The Revolutionary Communist Group – for an anti-imperialist movement in Britain

Bhopal – still waiting for justice

In the early hours of the morning on 3 December 1984, methyl isocyanate (MIC), a lethal toxic gas, leaked from a chemical plant in Bhopal, India. Within the next 24 hours 8,000 people had died. A further 15,000 were to die over the next few years with an estimated 500,000 left with chronic and debilitating injuries. Twenty years on and a person still dies every single day from the effects of the accident.

It was quite possibly the biggest industrial accident in history. An avoidable accident, resulting from the relentless pursuit of profit that capitalism has spread around the world. Throughout the 1970s India increased its exposure to the free-market and sought more foreign direct investment. A lot of it was found through the transformation of world agriculture labelled as the ‘Green Revolution’, which brought to India agricultural multinationals such as a company called Union Carbide.

Within the conditions created by capitalism individual corporations can take full advantage of the cheap labour and lax safety laws that exist within poor countries, this is exactly what Union Carbide did in India. Union Carbide, now owned by the US chemical giant Dow Chemical, created in Bhopal a plant that was lacking in the most basic of safety procedures. This was not because the expertise did not exist for the correct and safe handling of dangerous chemicals, but because the finance was not injected to enforce such standards. The Bhopal factory was designed as a copy of a Union Carbide plant in West Virginia, but without the same computerised safety equipment and levels of training. Many of those working in the plant expressed concern about safety but their words fell on deaf ears amongst the management, situated safely away in the US. Even in the summer of 1984, a Bhopal-based journalist wrote an article on the dangers of the plant for a leading Indian newspaper entitled: ‘Bhopal on the brink of disaster,’ yet the article spurred no action from Union Carbide or the Indian government alike. In fact, despite the warnings and anxieties, it has become clear that a refrigeration unit, which could have prevented the accident, was turned off in order to save a mere $40 a day.

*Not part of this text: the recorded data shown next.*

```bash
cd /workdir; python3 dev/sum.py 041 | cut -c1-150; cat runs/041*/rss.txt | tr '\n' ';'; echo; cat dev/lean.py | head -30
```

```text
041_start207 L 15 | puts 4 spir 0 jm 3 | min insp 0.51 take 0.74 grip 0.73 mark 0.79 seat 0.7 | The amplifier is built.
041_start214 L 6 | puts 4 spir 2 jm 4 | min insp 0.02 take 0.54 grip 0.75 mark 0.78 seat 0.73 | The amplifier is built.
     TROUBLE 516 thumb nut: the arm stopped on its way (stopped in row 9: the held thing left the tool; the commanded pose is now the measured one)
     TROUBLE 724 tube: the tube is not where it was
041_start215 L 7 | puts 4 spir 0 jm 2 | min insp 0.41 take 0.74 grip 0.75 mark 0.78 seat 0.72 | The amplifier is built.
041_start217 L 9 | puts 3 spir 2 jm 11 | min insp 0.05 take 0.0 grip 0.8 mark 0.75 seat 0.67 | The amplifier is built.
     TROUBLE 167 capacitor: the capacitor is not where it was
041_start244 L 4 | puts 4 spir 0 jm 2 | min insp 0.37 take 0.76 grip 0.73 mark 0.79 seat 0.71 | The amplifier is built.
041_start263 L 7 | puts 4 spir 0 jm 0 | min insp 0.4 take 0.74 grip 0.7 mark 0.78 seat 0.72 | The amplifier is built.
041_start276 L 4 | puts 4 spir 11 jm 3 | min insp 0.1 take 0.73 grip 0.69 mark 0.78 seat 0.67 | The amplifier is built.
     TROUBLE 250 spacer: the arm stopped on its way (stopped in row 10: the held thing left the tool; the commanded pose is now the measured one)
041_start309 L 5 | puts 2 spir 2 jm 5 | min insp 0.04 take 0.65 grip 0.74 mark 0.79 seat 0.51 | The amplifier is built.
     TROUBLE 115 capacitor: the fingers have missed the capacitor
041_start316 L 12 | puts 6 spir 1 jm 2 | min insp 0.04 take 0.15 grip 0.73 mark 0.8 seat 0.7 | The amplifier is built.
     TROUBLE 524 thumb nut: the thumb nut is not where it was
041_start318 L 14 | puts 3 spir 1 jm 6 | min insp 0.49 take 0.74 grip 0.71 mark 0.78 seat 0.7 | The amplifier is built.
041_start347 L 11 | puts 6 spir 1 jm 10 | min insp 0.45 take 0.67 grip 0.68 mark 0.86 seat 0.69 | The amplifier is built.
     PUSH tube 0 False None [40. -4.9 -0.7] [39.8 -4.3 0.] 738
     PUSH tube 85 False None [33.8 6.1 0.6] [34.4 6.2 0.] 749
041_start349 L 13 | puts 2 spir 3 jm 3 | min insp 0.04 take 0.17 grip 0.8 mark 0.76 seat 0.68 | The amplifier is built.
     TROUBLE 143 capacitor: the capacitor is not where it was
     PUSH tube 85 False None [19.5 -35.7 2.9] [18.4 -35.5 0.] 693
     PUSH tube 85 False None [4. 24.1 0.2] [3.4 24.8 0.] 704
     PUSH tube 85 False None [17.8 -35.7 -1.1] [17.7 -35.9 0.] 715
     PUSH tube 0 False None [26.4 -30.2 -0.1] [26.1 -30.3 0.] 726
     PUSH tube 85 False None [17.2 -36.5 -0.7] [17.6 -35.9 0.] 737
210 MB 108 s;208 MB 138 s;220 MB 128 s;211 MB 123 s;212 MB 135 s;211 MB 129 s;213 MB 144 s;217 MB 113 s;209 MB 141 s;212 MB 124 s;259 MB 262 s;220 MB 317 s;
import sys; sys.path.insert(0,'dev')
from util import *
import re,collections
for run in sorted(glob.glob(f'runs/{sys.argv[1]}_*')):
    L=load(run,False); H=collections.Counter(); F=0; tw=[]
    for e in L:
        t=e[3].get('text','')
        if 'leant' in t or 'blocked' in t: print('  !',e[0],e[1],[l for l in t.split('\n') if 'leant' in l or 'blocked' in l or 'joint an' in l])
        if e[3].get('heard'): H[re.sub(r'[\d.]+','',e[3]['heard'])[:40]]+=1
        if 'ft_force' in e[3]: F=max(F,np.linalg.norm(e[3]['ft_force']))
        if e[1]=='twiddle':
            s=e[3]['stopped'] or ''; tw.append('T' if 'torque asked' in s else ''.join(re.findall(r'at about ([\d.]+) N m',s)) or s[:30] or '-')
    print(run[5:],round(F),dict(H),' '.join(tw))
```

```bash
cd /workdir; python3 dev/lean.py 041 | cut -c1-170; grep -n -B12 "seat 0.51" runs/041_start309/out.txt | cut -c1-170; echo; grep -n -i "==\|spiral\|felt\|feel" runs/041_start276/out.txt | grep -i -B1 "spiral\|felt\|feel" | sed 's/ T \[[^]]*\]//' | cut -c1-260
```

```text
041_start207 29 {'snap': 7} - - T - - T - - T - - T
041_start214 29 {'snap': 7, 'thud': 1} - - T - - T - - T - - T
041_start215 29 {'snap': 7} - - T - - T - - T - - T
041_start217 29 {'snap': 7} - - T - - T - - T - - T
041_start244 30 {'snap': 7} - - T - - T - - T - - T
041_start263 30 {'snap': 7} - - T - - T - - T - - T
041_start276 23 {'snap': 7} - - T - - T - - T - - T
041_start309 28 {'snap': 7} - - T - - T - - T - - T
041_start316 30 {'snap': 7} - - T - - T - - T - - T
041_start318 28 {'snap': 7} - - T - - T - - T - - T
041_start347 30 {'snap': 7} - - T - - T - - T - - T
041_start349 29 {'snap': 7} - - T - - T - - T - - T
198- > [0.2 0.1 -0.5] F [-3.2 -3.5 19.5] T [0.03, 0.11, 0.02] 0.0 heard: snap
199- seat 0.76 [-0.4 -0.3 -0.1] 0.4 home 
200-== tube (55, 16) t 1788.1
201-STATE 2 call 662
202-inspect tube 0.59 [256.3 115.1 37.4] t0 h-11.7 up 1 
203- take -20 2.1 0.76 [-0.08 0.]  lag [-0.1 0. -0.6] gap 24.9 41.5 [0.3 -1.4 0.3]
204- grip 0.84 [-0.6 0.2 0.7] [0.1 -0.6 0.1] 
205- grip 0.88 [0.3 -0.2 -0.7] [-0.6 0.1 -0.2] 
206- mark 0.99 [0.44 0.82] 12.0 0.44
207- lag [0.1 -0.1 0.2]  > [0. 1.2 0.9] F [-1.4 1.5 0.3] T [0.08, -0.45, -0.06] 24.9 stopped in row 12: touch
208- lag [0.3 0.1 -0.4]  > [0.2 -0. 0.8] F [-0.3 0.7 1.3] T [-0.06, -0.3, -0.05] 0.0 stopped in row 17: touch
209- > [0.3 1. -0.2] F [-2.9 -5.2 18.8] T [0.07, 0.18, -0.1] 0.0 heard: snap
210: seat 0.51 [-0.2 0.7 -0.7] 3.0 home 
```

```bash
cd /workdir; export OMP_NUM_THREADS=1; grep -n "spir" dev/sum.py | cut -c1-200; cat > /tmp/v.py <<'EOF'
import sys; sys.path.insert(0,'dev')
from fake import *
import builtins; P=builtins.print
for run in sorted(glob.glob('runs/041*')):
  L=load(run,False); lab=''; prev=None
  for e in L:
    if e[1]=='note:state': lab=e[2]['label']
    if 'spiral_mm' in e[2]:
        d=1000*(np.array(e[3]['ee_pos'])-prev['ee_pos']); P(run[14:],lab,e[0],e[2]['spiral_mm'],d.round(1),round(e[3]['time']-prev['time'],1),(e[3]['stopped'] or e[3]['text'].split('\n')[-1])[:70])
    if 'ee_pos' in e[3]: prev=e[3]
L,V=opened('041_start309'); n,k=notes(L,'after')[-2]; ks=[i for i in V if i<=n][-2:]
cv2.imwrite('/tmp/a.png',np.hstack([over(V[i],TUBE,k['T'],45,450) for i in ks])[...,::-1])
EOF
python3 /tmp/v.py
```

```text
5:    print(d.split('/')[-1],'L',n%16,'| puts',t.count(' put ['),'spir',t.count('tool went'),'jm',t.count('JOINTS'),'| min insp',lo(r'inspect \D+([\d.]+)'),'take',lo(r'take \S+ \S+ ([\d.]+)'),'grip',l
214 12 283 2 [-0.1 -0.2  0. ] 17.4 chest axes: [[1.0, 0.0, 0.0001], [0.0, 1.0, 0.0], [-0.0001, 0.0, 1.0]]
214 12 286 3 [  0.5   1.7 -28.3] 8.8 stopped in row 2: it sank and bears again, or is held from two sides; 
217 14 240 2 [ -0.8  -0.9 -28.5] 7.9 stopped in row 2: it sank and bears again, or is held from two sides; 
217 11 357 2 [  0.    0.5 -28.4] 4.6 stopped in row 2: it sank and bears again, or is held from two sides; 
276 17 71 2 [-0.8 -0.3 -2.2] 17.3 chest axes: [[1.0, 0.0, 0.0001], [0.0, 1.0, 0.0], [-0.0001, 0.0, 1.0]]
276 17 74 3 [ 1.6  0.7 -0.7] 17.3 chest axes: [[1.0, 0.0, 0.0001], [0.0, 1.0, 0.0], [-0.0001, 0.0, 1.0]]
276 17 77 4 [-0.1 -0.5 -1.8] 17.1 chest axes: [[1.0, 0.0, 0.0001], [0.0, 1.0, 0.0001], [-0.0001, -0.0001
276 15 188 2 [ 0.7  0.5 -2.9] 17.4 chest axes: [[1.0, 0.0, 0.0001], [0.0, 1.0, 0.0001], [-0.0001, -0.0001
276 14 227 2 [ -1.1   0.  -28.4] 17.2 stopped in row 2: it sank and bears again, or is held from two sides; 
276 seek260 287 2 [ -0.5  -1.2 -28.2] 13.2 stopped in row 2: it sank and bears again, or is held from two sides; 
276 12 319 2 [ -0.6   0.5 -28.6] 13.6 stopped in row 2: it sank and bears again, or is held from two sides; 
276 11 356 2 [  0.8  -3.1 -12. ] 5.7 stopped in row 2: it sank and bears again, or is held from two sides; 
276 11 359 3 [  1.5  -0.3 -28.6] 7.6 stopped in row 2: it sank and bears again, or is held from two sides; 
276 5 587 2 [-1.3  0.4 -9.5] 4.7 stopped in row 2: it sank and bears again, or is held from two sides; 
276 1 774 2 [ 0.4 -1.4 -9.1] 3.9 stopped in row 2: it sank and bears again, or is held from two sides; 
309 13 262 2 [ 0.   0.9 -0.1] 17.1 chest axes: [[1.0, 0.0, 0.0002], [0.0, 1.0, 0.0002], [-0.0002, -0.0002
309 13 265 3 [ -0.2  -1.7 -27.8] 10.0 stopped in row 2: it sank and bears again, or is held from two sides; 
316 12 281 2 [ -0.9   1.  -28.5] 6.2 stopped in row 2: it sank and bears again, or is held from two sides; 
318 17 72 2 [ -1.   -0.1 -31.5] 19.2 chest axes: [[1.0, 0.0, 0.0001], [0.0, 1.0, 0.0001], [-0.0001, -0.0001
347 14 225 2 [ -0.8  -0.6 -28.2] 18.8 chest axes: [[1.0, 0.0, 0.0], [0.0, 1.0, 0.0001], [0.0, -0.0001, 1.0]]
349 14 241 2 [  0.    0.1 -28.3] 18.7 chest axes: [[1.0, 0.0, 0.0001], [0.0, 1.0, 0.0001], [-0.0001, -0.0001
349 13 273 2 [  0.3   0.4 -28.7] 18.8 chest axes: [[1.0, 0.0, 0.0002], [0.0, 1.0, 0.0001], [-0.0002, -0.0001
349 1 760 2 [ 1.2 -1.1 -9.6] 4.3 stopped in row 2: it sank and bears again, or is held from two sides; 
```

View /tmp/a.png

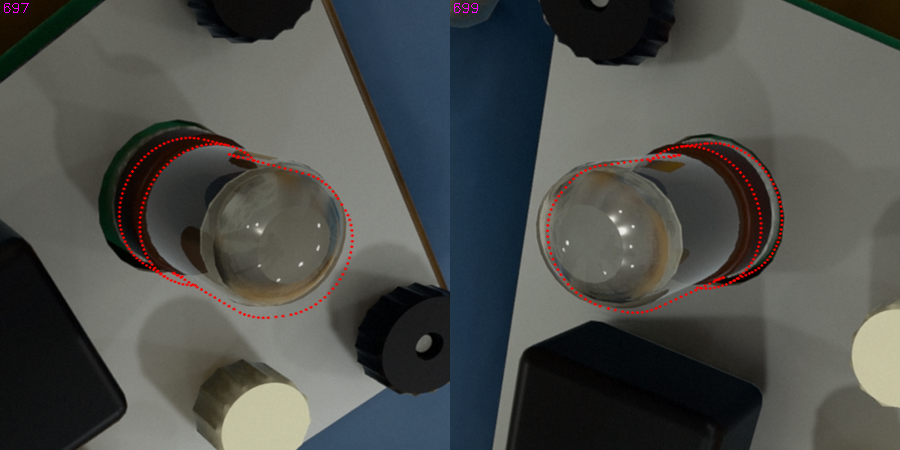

If Union Carbide’s actions before this horrific accident weren’t bad enough, their actions afterwards eclipsed them in their inhumanity. As soon as news of the accident broke, Union Carbide withheld key medical information on the leaked gas and dispensed unsound medical advice in order to keep to their official line that MIC was ‘nothing more than a potent tear gas.’ The President of Union Carbide, Warren Anderson, under international pressure, went to Bhopal to see the devastation caused. He was arrested by the local police but after four hours of pressure from the US government was released on bail and fled straight back to the US. He now lives in luxury in New York and Florida, safe in the knowledge that he’ll probably never be extradited to India for his part in this crime. Union Carbide (now Dow) has yet to take responsibility for the accident, claiming that they only part-owned the plant with an Indian subsidiary and can’t accept responsibility, this is a lie. They finally conceded a paltry compensation deal worth $470m with the Indian government in 1989, washing their hands of the poison they have left behind. The compensation package is worth a meagre $500 per victim over a 20-year period, which even in the cash-starved slums of Bhopal is nothing more than a cruel insult.

Furthermore, the plant has still to be dismantled despite continuing to pollute the water supply and even though it would only cost a mere $30m to decommission, according to a Greenpeace report. Surely Dow’s yearly sales of $32.6bn should stretch to cover the pollution that is debilitating and killing to this day, causing children to be born with hideous and painful disfigurements? We should compare this to another scene of death and destruction, the World Trade Centre, and see the double standards in rebuilding after tragedy, or after the Lockerbie bombing, in which victims’ families received £4m.

To add further insult to injury, the Indian government retains almost half the compensation money in the Indian national bank. It is the Indian government, along with Union Carbide and their imperialist US cohorts who should be held responsible for the continuing and unnecessary suffering in Bhopal. Perhaps it is because the Indian ruling classes know little of the debilitating pain, breathing difficulties, neurological disorders, depression and poverty of the victims near the plant. But then, why would a government that propagates an economic system that condemns 5,000 of its citizens to death every day from malnutrition and preventable diseases care about the victims of a tragedy that occurred 20 years ago?

Imperialism ties the interests of the ruling classes in the oppressed nations with the oppressor nations, and it is the poor who end up trampled upon by both. Twenty years on and justice is still being awaited by the people of Bhopal. Unless there is any radical shift in the political system in India, they may well have to wait even longer.